The changing magnetic field in the generator produces a movement of charge. What happens in the wire that is distant from the changing fields in the generator? The charge pressure that is created by the generator "pushing" on local charges in the wire is transferred -- like charge repels like -- down the wire and at the distal end you see a voltage: charge pressure.
The main differences between "electrostatic" charge and "dynamic" charge (current) are the number of charges involved and whether they are moving or not. A Coulomb is a _huge_ amount of charge. Put a Coulomb of charge onto something where it will be retained and you will have huge electric field effects associated with it. Make that thing smaller and the charge density will increase: voltage increases: until it leaks off due to isolation breakdown and conduction. Put a Coulomb of charge through a conductor every second, and you have one Ampere of current flowing and a large magnetic field associated with it. Flow that current into a capacitor and watch the charge pressure accumulate (voltage on the cap rises). Same field, same pressure, same voltage phenomena, whether "electrostatic" or "dynamic".

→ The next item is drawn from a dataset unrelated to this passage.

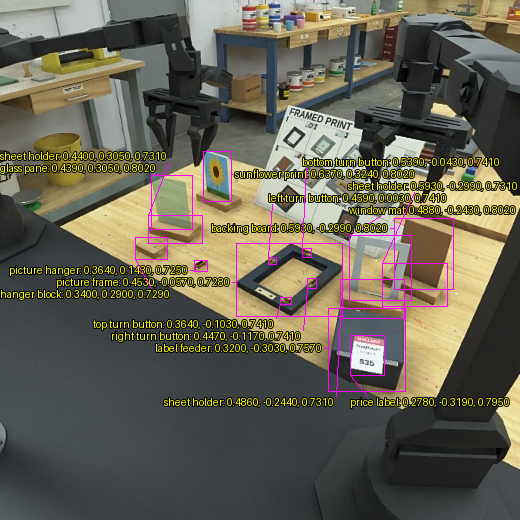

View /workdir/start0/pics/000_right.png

You can have currents that consist of beams of electrons in free space, as in Cathode Ray tubes. You can have currents that are transferred by conductive plasmas of ions, as in neon tubes. You can even have currents transferred by large ions dissolved in fluids, as in electrophoresis. But in each case it is the _charge_ that is moved by external fields (which result in the charge pressure gradient, AKA potential, AKA tension, AKA voltage), and which drags whatever material carrier along with it.